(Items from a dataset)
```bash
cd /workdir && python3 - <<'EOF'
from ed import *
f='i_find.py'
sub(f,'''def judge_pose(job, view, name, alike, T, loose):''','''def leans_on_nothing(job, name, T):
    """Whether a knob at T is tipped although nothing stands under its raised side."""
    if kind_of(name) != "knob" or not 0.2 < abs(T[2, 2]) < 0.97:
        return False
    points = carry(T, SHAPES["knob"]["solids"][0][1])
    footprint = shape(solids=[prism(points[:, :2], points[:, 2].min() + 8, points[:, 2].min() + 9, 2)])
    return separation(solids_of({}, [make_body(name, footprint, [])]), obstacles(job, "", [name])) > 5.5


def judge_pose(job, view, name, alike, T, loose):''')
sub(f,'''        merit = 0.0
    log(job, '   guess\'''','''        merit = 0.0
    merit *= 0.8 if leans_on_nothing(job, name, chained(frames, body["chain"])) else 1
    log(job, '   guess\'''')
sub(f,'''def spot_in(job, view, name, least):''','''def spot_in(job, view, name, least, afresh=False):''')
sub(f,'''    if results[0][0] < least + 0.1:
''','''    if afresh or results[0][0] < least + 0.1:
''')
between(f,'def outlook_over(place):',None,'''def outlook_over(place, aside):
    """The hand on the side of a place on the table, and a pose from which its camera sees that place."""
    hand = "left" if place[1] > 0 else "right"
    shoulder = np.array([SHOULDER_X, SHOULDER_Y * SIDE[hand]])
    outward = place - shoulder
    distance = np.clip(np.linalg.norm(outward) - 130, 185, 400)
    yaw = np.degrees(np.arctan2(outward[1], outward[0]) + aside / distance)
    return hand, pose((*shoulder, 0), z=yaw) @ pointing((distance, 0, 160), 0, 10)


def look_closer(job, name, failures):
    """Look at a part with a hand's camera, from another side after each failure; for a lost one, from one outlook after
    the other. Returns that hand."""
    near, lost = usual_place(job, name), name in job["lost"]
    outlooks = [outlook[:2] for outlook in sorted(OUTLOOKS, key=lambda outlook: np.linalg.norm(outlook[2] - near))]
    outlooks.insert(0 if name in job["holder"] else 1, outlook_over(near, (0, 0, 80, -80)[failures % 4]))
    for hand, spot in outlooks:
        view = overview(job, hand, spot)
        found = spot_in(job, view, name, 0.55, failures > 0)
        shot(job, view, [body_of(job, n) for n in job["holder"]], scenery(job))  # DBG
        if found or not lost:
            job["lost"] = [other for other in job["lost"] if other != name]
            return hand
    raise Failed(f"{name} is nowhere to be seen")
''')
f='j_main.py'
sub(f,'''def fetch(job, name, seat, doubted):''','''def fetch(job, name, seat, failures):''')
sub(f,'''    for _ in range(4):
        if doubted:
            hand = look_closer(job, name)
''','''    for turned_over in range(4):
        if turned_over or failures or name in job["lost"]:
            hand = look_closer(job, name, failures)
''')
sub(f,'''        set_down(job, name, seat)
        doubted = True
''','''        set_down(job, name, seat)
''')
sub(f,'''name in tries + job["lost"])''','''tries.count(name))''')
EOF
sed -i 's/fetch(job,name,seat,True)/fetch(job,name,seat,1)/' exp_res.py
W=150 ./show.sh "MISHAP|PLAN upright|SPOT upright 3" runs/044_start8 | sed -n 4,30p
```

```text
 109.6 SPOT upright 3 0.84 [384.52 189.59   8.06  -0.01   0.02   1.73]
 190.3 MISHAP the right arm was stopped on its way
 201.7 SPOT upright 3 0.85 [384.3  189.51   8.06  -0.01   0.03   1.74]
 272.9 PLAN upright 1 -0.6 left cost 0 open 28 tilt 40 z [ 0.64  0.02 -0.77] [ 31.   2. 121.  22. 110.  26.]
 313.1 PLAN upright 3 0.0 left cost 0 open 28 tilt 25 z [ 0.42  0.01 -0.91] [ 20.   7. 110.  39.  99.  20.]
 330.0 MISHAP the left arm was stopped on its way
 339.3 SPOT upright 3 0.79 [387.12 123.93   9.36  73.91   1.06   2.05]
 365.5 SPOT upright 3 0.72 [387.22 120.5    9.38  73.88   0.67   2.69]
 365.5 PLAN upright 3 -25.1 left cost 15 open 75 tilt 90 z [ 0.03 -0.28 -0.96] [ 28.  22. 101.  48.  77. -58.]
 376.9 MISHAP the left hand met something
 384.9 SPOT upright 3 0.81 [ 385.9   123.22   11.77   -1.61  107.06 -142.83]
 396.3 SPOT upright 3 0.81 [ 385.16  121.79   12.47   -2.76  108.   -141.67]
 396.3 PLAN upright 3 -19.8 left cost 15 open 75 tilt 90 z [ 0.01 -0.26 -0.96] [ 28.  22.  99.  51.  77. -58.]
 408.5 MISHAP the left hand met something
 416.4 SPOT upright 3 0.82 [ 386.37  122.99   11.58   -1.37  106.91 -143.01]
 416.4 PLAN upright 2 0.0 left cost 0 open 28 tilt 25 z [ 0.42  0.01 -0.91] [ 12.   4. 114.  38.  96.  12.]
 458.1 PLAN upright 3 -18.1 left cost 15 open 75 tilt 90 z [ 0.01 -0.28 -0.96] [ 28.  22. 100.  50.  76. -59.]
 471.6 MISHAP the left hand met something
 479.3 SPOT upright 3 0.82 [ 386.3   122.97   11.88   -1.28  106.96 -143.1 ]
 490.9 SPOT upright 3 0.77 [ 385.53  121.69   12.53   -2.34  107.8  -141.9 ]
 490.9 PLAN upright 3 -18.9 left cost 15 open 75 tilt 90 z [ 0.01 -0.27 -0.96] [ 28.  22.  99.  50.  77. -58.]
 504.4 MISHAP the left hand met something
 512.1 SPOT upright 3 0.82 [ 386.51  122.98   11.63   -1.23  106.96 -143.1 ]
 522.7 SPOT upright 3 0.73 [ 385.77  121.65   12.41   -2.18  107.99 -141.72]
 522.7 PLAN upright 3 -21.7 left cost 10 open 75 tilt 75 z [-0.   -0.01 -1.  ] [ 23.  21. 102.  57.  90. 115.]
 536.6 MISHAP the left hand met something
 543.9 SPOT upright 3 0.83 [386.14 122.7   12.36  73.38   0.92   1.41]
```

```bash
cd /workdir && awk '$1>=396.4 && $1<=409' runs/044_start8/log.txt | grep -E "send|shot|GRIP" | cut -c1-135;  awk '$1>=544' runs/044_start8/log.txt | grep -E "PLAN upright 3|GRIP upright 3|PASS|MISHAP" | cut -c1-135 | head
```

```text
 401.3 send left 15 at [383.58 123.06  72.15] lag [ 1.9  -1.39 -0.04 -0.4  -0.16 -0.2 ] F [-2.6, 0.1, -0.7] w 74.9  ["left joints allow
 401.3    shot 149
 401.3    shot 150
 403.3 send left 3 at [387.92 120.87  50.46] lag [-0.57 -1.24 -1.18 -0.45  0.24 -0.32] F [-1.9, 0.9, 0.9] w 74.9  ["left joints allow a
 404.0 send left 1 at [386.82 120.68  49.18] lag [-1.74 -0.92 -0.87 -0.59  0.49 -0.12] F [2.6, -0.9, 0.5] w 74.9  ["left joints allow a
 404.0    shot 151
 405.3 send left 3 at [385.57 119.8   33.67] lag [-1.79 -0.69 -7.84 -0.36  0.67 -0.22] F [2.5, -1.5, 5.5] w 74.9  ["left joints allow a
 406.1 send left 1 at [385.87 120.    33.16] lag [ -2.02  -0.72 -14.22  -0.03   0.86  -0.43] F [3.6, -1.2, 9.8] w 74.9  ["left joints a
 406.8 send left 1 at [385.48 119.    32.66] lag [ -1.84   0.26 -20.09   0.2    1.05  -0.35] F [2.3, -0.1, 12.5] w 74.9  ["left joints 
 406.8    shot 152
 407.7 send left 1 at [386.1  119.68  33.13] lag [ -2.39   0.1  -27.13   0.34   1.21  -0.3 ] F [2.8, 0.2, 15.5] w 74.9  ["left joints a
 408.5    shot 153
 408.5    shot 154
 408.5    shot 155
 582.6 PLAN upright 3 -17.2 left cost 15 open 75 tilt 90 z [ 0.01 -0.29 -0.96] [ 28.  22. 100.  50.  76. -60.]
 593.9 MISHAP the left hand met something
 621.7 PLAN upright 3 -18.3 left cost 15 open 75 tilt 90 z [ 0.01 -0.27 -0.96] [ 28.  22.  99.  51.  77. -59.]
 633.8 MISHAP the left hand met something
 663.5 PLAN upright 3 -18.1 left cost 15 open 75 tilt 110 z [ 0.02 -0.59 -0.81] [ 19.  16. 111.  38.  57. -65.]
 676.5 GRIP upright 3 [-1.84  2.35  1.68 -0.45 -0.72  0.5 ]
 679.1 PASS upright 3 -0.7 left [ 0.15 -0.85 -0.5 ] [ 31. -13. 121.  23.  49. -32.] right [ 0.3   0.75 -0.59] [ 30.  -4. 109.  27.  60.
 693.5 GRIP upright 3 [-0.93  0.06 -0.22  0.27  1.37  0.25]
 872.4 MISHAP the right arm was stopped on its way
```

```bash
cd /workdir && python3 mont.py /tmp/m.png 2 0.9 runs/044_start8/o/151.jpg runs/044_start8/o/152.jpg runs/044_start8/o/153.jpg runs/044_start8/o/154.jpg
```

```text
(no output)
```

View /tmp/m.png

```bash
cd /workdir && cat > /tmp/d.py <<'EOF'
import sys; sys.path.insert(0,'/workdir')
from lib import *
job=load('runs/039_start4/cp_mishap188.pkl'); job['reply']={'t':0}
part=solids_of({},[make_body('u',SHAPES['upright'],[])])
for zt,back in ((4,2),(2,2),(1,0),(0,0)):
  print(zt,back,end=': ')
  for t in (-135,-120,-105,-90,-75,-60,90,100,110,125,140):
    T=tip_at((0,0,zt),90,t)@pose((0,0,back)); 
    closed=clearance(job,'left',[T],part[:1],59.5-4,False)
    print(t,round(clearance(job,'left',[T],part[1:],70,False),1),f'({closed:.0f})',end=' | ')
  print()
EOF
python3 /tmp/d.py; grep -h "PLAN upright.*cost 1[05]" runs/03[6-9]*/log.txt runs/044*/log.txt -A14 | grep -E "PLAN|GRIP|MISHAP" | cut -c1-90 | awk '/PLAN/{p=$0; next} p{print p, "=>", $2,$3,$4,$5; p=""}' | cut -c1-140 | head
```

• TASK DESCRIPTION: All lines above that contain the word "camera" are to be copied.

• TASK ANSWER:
    """The hand on the side of a place on the table, and a pose from which its camera sees that place."""
    """Look at a part with a hand's camera, from another side after each failure; for a lost one, from one outlook after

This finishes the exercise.